People also say my skin is glowing which makes me smile. I don't really wear makeup so this is good cos I really can't be arsed dealing with foundation and crap...Bring on the natural glow.

I have also noticed people smile at me when I'm walking down the street. The lovely Laura said it is because there is an internal light in  me that is shining through...so imma let this little light of mine shine

Mentally I am STRONGER...granted I get Bikram brain every now and again but I don't feel as depressed as I did before I started.

I used to have little panic attacks and dwell on stuff making my situation feel worse then it was...now I deal with it or let it go. Once in a while I do dwell on stuff but definitely not as much as before.

I have a voice now. Before I really didn't have the confidence to say what I felt...I now know that my opinion counts and I know that I am important if I wasn't I wouldn't be on this earth. End of story.


Spiritually there has been movement and I feel more in tune with the Creator. I haven't stepped foot into church since way before July to the disappointment of some people and I don't feel bad about that. The yoga has been my meditation with God as He made me and dwells within me showing me what I am capable of. I can do all things through Him who strengthens me.


Monday 5 December 2011

95 Down: It's all about savasana baby

The last week I've been taking full advantage of the final savasana and all I have to say today is this:
If I could bottle up the final savasana and sell it I'd be rich and there would be no war. 

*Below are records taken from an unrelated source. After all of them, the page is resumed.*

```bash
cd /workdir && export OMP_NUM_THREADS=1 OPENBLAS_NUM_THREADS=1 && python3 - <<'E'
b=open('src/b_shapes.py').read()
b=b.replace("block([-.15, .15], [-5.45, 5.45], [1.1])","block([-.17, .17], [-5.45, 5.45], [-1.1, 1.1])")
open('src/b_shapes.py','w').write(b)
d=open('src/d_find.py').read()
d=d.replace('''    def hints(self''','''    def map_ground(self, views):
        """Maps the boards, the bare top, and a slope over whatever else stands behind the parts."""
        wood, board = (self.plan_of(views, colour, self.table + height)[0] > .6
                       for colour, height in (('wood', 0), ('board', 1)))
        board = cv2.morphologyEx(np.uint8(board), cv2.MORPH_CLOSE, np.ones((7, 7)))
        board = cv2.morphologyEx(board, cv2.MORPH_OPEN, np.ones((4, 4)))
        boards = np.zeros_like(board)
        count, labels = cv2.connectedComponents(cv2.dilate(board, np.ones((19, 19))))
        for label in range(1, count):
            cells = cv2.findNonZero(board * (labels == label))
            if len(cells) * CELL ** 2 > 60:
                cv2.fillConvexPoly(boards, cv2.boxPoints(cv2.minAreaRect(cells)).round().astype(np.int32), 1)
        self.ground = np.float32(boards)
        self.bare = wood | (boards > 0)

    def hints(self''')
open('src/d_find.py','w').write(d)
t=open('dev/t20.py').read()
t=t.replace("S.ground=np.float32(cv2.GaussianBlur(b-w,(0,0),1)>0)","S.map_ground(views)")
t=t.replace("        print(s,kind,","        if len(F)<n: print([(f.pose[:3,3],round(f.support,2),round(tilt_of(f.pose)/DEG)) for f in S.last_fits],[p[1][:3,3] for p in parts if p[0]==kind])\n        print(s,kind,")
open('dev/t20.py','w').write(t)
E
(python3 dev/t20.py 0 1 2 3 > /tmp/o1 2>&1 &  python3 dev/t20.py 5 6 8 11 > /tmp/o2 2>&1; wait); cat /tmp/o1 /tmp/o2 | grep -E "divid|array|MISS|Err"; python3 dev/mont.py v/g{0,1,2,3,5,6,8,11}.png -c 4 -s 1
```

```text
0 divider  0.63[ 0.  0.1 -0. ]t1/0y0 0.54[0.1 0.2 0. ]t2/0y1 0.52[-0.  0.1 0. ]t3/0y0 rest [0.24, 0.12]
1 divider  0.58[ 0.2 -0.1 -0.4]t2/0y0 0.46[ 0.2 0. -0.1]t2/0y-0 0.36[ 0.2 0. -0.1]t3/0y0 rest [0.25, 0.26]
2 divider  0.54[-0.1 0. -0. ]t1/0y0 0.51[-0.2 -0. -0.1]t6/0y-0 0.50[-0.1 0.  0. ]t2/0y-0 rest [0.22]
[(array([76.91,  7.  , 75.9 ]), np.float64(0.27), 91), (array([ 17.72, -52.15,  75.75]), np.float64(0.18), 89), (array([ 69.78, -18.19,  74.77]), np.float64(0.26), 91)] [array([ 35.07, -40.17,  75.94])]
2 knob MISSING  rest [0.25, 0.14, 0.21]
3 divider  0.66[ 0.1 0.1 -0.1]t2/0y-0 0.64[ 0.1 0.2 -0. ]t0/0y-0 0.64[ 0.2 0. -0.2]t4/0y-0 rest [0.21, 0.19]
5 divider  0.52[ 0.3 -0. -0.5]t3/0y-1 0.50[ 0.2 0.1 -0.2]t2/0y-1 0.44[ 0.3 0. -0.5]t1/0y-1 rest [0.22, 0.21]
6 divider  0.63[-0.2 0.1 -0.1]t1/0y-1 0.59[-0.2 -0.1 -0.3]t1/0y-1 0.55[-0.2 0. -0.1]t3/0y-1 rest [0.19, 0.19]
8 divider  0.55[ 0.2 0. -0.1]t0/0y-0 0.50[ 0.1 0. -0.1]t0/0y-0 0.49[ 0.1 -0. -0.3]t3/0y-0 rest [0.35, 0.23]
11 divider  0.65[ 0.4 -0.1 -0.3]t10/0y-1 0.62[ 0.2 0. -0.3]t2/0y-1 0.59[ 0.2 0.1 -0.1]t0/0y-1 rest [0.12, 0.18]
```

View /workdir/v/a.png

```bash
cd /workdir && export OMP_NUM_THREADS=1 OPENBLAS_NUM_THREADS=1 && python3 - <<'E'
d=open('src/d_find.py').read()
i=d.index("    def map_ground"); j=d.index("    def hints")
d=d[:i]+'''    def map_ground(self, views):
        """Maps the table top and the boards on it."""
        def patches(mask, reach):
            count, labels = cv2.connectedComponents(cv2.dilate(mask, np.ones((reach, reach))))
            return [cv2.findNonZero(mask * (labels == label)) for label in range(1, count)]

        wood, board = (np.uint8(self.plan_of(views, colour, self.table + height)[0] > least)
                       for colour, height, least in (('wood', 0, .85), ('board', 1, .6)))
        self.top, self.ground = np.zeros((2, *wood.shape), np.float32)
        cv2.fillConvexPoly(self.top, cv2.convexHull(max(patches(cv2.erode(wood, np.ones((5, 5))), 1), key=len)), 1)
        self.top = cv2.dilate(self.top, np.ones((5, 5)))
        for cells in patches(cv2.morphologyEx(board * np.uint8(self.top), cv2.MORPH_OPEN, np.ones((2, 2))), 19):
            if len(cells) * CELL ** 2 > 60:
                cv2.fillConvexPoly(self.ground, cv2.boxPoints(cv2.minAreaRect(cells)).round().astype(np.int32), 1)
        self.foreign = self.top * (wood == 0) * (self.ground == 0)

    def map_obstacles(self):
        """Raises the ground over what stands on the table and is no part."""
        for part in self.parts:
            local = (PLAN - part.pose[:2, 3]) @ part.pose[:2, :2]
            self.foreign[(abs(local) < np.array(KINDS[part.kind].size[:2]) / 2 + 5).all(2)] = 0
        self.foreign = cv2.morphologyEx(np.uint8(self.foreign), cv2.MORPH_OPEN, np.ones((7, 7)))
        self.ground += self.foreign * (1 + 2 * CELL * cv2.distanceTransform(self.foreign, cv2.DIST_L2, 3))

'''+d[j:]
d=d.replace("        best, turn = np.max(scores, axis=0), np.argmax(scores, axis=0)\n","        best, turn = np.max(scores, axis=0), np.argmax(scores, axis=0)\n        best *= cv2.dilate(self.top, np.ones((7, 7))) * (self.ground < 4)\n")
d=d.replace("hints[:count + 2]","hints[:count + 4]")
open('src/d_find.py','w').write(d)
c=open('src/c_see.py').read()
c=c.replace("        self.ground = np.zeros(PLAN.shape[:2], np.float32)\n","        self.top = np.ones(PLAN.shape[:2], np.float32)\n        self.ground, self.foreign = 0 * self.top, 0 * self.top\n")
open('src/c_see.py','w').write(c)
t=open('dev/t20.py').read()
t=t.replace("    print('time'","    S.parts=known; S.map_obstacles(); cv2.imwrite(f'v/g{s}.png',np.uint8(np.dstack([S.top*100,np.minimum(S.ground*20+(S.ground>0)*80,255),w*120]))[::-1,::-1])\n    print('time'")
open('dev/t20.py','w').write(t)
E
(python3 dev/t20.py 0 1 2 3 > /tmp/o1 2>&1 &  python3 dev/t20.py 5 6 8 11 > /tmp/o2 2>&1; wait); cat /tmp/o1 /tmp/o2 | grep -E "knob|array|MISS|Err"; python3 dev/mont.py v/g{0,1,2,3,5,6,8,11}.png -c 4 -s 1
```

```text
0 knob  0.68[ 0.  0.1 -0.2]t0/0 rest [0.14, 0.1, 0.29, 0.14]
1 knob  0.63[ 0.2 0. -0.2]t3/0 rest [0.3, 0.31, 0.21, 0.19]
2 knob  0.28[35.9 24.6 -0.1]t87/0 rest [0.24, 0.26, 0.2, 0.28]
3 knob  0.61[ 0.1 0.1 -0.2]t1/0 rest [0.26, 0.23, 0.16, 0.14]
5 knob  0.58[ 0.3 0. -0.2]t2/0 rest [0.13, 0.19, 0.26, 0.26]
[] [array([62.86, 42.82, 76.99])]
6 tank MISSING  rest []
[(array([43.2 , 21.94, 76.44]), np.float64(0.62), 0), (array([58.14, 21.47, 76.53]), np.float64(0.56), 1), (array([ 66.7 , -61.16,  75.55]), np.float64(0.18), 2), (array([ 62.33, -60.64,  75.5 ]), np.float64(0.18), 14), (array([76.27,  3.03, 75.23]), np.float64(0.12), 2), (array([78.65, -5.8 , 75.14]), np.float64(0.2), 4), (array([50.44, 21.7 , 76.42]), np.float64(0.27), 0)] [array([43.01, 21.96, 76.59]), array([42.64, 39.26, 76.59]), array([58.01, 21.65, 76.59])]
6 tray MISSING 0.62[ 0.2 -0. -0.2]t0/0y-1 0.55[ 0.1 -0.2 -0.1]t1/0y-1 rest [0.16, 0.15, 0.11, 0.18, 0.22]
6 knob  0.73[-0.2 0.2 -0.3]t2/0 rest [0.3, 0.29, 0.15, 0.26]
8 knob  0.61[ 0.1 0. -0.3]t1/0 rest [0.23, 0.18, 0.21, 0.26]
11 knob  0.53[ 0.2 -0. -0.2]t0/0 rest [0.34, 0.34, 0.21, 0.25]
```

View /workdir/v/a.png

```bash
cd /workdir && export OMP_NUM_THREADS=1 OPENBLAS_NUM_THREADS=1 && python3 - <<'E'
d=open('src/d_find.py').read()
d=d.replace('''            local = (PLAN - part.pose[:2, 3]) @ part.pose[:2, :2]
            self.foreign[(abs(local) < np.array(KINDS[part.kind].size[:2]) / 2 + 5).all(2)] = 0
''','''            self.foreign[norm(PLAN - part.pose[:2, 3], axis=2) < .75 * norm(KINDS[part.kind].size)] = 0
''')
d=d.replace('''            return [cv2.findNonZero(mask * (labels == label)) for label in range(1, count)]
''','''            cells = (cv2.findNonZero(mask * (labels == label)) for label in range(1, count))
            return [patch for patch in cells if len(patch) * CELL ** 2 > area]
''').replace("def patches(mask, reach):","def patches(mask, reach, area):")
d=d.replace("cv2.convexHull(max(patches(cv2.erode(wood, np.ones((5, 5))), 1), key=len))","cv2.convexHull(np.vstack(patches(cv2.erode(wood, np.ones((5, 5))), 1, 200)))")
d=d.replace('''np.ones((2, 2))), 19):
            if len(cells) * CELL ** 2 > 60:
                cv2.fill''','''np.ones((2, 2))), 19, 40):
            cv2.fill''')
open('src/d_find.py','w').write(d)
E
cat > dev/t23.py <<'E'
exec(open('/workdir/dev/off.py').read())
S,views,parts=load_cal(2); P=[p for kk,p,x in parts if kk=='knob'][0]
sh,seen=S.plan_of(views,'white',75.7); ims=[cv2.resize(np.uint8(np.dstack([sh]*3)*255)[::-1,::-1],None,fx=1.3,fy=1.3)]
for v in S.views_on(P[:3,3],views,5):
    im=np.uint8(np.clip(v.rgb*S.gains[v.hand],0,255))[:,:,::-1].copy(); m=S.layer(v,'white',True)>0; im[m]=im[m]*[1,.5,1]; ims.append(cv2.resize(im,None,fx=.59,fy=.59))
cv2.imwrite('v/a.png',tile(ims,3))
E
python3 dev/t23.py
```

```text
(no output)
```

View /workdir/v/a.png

Taking the extra minutes I have realised that the healing truly comes from that stillness...Not only does your body cool down but it has given my body a chance to really recognise what the last 90mins were about and do it's cellular level work. Plus I kind of feel all high and go of into a litte dream world. LOVE IT!!!!
  
http://drawadriandraw.blogspot.com/

Sunday 4 December 2011

91 92 93 94 Down: The best weekend

I have had the most amazing weekend and it was all Bikram related surrounded by genuine people I love with all my heart.

91 Down
Friday for my 91st class I went to Brighton and practiced at Bikram in the Lanes, alongside Caroline a dear friend of mine. I was scared I wasn't going to do well and had a minor panic attack on the way up but it was fine...I did enjoy it but there is no place like home. The rest of the day was spent eating the most delicious raw food...life could not have been any better thanks Caroline.

92 Down
I had a revelation in class. This year I HATE CHRISTMAS!!!  Towards the end of class the lovely Andy made a comment about Christmas, in my mind I said "fuck christmas!" and burst into tears. Yesterday was the first time I acknowledged to myself that I'm not happy about not going home (Zimbabwe) for the holidays. It's about family not loneliness.
 Saturday night was Bikram Yoga Chiswick's christmas party and it was lush. Yes I got drunk as I have no control when it comes to alcohol. But it was gooooooddddd!!!!! There was ZUMBA it was amazing and every single person who attends BYC is lush  I LOVE EACH AND EVERYONE!!!! Nope I'm not still drunk.

93 and 94 Down
0640 woke up hungover
0725 dragged my carcass out of bed
0800 left  home
0845 walked into the building saw the lovely Shvorne at reception and just shook my head.
0900 I was in class!
I honestly thought it was going to be like my red wine saturday where I felt it was pointless being in class but it wasn't. It felt like the best hangover cure in the world. I was so transformed I did a back to back double and I LOVED IT!!!!!

I discovered a way to love on my tummy... I am holding a grudge against my belly for not being smaller. Caroline suggested that I love on my tummy. And today it happened. I was meant to be standing with my hands down by my side but for some reason they were on my belly and the next thing I knew I had formed the heart symbol... just over my belly button...tiny steps to acknowledging my belly.